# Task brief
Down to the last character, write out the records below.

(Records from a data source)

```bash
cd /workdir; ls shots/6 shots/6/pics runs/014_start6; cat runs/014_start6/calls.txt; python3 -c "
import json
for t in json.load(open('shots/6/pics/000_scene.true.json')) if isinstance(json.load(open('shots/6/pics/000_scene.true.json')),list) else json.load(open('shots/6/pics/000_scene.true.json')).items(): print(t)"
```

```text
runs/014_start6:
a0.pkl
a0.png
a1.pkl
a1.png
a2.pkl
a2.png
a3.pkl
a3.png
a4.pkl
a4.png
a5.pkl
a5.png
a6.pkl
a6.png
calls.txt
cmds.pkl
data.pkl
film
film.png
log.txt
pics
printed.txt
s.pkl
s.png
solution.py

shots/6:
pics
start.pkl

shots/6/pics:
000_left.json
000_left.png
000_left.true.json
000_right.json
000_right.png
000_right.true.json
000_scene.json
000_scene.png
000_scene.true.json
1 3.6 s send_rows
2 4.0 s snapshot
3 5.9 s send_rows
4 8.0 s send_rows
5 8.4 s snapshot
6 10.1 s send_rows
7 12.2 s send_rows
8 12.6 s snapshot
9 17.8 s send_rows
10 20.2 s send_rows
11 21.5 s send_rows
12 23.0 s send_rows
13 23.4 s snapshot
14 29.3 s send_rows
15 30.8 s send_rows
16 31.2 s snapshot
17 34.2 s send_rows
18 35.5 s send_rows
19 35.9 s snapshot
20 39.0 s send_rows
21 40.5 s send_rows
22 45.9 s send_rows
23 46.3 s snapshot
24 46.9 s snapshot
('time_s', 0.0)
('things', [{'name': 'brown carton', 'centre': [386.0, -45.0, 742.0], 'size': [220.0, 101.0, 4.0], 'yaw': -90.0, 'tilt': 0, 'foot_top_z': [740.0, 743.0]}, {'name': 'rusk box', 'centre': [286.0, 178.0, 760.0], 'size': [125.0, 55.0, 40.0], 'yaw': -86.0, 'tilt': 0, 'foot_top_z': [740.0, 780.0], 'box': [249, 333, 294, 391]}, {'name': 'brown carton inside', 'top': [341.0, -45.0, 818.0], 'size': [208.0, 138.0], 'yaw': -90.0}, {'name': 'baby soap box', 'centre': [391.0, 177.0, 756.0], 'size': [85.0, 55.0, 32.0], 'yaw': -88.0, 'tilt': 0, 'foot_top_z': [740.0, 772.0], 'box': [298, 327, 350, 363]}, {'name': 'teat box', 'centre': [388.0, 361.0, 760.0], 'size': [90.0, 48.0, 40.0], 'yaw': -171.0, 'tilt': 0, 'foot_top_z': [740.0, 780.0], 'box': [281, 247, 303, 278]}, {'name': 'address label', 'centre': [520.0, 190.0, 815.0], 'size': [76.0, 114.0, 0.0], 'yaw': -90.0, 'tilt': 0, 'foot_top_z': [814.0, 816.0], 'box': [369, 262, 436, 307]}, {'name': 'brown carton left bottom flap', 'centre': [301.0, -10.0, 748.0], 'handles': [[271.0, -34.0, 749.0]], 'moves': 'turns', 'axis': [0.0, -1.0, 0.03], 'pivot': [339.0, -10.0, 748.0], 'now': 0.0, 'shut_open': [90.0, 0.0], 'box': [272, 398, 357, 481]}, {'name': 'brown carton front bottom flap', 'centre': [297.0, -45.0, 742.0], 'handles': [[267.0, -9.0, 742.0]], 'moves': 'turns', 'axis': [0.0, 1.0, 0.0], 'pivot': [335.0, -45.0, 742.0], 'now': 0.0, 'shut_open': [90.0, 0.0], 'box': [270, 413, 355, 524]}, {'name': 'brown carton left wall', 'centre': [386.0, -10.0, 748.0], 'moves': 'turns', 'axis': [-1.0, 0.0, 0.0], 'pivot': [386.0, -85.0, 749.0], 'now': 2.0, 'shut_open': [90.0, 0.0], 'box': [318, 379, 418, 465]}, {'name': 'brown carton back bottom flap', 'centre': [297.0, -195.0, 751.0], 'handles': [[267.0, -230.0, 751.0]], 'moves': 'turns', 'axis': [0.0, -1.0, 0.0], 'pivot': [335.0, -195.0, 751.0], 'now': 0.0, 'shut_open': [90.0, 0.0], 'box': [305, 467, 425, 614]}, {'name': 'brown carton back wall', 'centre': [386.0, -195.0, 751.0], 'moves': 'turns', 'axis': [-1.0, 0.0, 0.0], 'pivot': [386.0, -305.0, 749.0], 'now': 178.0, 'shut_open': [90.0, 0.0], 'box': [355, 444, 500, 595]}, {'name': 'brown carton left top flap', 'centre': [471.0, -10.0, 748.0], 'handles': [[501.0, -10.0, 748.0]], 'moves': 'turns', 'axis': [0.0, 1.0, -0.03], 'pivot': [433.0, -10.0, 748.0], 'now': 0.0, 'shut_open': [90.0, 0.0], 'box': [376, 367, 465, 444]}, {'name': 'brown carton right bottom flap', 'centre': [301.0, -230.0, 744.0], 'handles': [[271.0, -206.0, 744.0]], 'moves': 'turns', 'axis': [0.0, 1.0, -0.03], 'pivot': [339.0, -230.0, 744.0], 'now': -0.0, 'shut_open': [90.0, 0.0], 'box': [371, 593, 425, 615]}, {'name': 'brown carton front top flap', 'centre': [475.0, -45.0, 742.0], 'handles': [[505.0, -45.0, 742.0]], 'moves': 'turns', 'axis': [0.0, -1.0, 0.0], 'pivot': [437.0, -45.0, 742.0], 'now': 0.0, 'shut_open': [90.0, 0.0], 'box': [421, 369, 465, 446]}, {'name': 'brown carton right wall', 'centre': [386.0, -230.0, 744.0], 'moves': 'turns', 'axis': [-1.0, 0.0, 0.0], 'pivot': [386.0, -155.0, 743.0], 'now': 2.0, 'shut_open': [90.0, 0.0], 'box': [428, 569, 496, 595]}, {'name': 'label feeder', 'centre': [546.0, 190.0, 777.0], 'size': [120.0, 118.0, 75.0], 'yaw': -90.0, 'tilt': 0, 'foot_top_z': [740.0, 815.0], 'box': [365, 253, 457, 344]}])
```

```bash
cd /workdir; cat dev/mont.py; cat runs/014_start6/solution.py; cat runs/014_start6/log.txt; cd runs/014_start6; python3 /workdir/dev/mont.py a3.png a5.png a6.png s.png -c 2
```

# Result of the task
```bash
cd /workdir; ls shots/6 shots/6/pics runs/014_start6; cat runs/014_start6/calls.txt; python3 -c "
import json
for t in json.load(open('shots/6/pics/000_scene.true.json')) if isinstance(json.load(open('shots/6/pics/000_scene.true.json')),list) else json.load(open('shots/6/pics/000_scene.true.json')).items(): print(t)"
```

```text
runs/014_start6:
a0.pkl
a0.png
a1.pkl
a1.png
a2.pkl
a2.png
a3.pkl
a3.png
a4.pkl
a4.png
a5.pkl
a5.png
a6.pkl
a6.png
calls.txt
cmds.pkl
data.pkl
film
film.png
log.txt
pics
printed.txt
s.pkl
s.png
solution.py

shots/6:
pics
start.pkl

shots/6/pics:
000_left.json
000_left.png
000_left.true.json
000_right.json
000_right.png
000_right.true.json
000_scene.json
000_scene.png
000_scene.true.json
1 3.6 s send_rows
2 4.0 s snapshot
3 5.9 s send_rows
4 8.0 s send_rows
5 8.4 s snapshot
6 10.1 s send_rows
7 12.2 s send_rows
8 12.6 s snapshot
9 17.8 s send_rows
10 20.2 s send_rows
11 21.5 s send_rows
12 23.0 s send_rows
13 23.4 s snapshot
14 29.3 s send_rows
15 30.8 s send_rows
16 31.2 s snapshot
17 34.2 s send_rows
18 35.5 s send_rows
19 35.9 s snapshot
20 39.0 s send_rows
21 40.5 s send_rows
22 45.9 s send_rows
23 46.3 s snapshot
24 46.9 s snapshot
('time_s', 0.0)
('things', [{'name': 'brown carton', 'centre': [386.0, -45.0, 742.0], 'size': [220.0, 101.0, 4.0], 'yaw': -90.0, 'tilt': 0, 'foot_top_z': [740.0, 743.0]}, {'name': 'rusk box', 'centre': [286.0, 178.0, 760.0], 'size': [125.0, 55.0, 40.0], 'yaw': -86.0, 'tilt': 0, 'foot_top_z': [740.0, 780.0], 'box': [249, 333, 294, 391]}, {'name': 'brown carton inside', 'top': [341.0, -45.0, 818.0], 'size': [208.0, 138.0], 'yaw': -90.0}, {'name': 'baby soap box', 'centre': [391.0, 177.0, 756.0], 'size': [85.0, 55.0, 32.0], 'yaw': -88.0, 'tilt': 0, 'foot_top_z': [740.0, 772.0], 'box': [298, 327, 350, 363]}, {'name': 'teat box', 'centre': [388.0, 361.0, 760.0], 'size': [90.0, 48.0, 40.0], 'yaw': -171.0, 'tilt': 0, 'foot_top_z': [740.0, 780.0], 'box': [281, 247, 303, 278]}, {'name': 'address label', 'centre': [520.0, 190.0, 815.0], 'size': [76.0, 114.0, 0.0], 'yaw': -90.0, 'tilt': 0, 'foot_top_z': [814.0, 816.0], 'box': [369, 262, 436, 307]}, {'name': 'brown carton left bottom flap', 'centre': [301.0, -10.0, 748.0], 'handles': [[271.0, -34.0, 749.0]], 'moves': 'turns', 'axis': [0.0, -1.0, 0.03], 'pivot': [339.0, -10.0, 748.0], 'now': 0.0, 'shut_open': [90.0, 0.0], 'box': [272, 398, 357, 481]}, {'name': 'brown carton front bottom flap', 'centre': [297.0, -45.0, 742.0], 'handles': [[267.0, -9.0, 742.0]], 'moves': 'turns', 'axis': [0.0, 1.0, 0.0], 'pivot': [335.0, -45.0, 742.0], 'now': 0.0, 'shut_open': [90.0, 0.0], 'box': [270, 413, 355, 524]}, {'name': 'brown carton left wall', 'centre': [386.0, -10.0, 748.0], 'moves': 'turns', 'axis': [-1.0, 0.0, 0.0], 'pivot': [386.0, -85.0, 749.0], 'now': 2.0, 'shut_open': [90.0, 0.0], 'box': [318, 379, 418, 465]}, {'name': 'brown carton back bottom flap', 'centre': [297.0, -195.0, 751.0], 'handles': [[267.0, -230.0, 751.0]], 'moves': 'turns', 'axis': [0.0, -1.0, 0.0], 'pivot': [335.0, -195.0, 751.0], 'now': 0.0, 'shut_open': [90.0, 0.0], 'box': [305, 467, 425, 614]}, {'name': 'brown carton back wall', 'centre': [386.0, -195.0, 751.0], 'moves': 'turns', 'axis': [-1.0, 0.0, 0.0], 'pivot': [386.0, -305.0, 749.0], 'now': 178.0, 'shut_open': [90.0, 0.0], 'box': [355, 444, 500, 595]}, {'name': 'brown carton left top flap', 'centre': [471.0, -10.0, 748.0], 'handles': [[501.0, -10.0, 748.0]], 'moves': 'turns', 'axis': [0.0, 1.0, -0.03], 'pivot': [433.0, -10.0, 748.0], 'now': 0.0, 'shut_open': [90.0, 0.0], 'box': [376, 367, 465, 444]}, {'name': 'brown carton right bottom flap', 'centre': [301.0, -230.0, 744.0], 'handles': [[271.0, -206.0, 744.0]], 'moves': 'turns', 'axis': [0.0, 1.0, -0.03], 'pivot': [339.0, -230.0, 744.0], 'now': -0.0, 'shut_open': [90.0, 0.0], 'box': [371, 593, 425, 615]}, {'name': 'brown carton front top flap', 'centre': [475.0, -45.0, 742.0], 'handles': [[505.0, -45.0, 742.0]], 'moves': 'turns', 'axis': [0.0, -1.0, 0.0], 'pivot': [437.0, -45.0, 742.0], 'now': 0.0, 'shut_open': [90.0, 0.0], 'box': [421, 369, 465, 446]}, {'name': 'brown carton right wall', 'centre': [386.0, -230.0, 744.0], 'moves': 'turns', 'axis': [-1.0, 0.0, 0.0], 'pivot': [386.0, -155.0, 743.0], 'now': 2.0, 'shut_open': [90.0, 0.0], 'box': [428, 569, 496, 595]}, {'name': 'label feeder', 'centre': [546.0, 190.0, 777.0], 'size': [120.0, 118.0, 75.0], 'yaw': -90.0, 'tilt': 0, 'foot_top_z': [740.0, 815.0], 'box': [365, 253, 457, 344]}])
```

```bash
cd /workdir; cat dev/mont.py; cat runs/014_start6/solution.py; cat runs/014_start6/log.txt; cd runs/014_start6; python3 /workdir/dev/mont.py a3.png a5.png a6.png s.png -c 2
```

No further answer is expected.